Comme c’est le cas pour beaucoup d’autres domaines, il y a des applications de la transgenèse qui sont incontournables et d’autres que l’on doit éviter à tout prix. Transformer le pis d’une brebis en bio réacteur, alors que l’animal n’en souffre pas et qu’il devient possible de purifier un facteur de coagulation ou de l’-antitrypsine humaine en grande quantité, m’apparaît tout à fait recevable. Modifier les protéines de surface des tissus porcins pour qu’éventuellement on puisse transférer ces organes chez l’humain, constitue un exploit remarquable.

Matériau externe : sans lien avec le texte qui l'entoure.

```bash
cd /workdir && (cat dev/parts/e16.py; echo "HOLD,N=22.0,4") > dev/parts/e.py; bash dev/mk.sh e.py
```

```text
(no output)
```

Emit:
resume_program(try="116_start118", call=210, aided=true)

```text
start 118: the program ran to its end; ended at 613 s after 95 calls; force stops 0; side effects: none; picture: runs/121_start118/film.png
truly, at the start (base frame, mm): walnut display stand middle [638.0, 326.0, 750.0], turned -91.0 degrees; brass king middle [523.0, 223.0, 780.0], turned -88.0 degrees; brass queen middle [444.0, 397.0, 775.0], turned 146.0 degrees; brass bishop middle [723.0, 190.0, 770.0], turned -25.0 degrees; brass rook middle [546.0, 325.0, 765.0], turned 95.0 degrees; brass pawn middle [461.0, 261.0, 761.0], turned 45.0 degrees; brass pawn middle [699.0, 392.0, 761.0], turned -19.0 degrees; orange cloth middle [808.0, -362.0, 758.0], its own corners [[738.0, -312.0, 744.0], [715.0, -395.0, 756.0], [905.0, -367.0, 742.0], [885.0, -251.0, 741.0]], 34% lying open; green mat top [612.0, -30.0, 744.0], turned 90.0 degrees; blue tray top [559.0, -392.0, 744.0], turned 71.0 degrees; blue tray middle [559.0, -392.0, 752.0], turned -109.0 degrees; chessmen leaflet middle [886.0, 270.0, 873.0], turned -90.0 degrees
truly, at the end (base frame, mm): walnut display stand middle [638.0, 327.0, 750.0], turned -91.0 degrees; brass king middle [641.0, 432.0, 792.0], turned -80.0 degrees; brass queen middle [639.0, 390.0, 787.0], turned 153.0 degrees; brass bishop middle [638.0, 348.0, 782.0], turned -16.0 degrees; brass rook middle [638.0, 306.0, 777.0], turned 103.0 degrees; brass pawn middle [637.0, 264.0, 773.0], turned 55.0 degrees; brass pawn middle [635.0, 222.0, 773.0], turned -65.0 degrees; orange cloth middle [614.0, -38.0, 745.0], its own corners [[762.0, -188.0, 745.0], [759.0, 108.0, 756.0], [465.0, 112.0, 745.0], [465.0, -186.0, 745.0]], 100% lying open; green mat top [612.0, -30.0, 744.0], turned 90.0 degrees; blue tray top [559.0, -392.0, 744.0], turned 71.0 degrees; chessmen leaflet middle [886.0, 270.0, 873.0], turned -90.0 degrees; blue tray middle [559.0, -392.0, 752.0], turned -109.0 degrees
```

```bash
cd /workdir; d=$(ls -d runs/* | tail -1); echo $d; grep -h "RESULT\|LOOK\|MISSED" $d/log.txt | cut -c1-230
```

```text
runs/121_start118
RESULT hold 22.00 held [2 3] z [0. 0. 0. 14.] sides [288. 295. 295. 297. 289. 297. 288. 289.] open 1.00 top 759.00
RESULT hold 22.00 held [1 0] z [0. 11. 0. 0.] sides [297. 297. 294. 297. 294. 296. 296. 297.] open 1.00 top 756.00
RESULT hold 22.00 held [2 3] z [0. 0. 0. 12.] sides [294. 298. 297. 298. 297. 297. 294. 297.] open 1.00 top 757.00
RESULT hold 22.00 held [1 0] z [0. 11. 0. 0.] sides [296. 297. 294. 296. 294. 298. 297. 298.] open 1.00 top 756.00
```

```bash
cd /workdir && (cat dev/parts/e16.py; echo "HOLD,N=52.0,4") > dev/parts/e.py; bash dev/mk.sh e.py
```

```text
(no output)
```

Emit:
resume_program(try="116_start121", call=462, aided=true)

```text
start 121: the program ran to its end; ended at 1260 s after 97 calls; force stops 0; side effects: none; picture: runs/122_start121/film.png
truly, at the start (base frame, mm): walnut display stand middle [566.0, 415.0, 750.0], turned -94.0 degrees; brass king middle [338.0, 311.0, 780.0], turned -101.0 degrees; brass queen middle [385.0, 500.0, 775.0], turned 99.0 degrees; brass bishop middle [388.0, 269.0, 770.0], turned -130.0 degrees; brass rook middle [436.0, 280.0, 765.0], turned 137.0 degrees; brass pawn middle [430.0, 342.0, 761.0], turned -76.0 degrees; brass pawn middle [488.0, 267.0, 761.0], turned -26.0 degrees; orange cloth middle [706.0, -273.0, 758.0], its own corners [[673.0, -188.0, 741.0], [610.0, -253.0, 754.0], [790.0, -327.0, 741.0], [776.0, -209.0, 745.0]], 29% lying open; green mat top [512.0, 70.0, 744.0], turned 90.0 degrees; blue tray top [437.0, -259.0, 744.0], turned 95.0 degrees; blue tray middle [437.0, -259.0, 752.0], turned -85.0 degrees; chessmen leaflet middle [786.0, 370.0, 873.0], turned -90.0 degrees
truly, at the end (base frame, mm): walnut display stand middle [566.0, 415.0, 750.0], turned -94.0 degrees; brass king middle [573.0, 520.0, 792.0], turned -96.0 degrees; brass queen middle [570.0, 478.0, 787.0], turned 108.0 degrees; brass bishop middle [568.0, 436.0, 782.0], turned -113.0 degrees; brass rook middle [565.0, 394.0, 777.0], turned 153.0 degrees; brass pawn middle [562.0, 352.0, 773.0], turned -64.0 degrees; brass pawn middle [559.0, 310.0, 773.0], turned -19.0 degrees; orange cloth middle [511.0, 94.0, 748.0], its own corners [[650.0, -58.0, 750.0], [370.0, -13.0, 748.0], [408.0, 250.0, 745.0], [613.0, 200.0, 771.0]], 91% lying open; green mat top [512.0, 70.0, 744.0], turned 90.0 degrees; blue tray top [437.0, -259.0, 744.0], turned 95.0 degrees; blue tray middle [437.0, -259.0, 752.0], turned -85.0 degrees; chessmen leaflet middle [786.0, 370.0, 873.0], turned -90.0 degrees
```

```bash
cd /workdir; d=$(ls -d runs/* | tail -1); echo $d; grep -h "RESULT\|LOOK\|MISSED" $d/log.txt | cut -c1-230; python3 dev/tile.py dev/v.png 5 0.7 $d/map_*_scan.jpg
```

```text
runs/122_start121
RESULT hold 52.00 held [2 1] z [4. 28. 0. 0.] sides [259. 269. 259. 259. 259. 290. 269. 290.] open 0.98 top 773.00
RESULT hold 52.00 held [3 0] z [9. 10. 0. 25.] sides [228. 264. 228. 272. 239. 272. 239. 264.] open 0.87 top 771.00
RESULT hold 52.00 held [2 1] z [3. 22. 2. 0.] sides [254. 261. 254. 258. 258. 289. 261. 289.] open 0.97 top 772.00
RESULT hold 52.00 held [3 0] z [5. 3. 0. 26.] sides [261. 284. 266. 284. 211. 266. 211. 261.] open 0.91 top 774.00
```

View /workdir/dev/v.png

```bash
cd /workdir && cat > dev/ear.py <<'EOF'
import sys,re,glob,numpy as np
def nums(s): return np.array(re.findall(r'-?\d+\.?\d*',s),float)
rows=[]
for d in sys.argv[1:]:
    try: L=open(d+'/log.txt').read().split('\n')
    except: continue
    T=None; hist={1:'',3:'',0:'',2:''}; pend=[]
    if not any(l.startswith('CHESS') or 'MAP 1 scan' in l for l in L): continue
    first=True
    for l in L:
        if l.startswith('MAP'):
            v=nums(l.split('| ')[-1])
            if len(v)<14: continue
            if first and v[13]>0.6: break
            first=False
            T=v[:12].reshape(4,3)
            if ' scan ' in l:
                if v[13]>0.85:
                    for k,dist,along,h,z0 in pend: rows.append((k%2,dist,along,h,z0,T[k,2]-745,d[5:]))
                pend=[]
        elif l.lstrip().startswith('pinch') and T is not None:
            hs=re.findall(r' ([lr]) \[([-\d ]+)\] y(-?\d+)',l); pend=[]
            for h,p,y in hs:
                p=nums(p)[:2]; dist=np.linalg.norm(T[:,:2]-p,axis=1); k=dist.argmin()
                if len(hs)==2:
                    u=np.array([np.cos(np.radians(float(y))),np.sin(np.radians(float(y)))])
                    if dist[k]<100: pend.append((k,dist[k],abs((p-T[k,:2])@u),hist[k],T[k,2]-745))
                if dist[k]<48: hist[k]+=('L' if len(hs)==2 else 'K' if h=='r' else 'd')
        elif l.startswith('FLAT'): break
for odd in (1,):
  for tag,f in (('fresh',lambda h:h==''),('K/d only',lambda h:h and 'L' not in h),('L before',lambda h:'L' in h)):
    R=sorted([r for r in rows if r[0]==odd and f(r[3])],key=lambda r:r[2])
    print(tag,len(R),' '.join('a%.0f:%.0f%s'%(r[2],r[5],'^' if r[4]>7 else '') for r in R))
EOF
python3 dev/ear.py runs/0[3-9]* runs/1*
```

Par ailleurs, pour la première fois dans l’histoire de l’humanité, jamais l’Homme n’a été si près de comprendre ses origines et de modifier son futur. De la souris, nous sommes passés à la brebis, à la chèvre et à la vache. Est-ce que la prochaine étape ne devrait pas être la modification du génome humain? Le clonage récent d’une brebis adulte a simplifié grandement le processus de la transgenèse. De plus en plus d’intervenants en reproduction assistée admettent qu’il serait peut-être acceptable d’offrir aux couples infertiles un enfant provenant d’une cellule du père ou de la mère!

Il ne faut compter ni sur la législation ni sur les embûches techniques pour prévenir l’application des biotechnologies à l’humain. Seul un débat social mènera à des choix éclairés. Le Siècle Biotech, malgré quelques imprécisions techniques, provoque et ranime la polémique pour que survive le questionnement.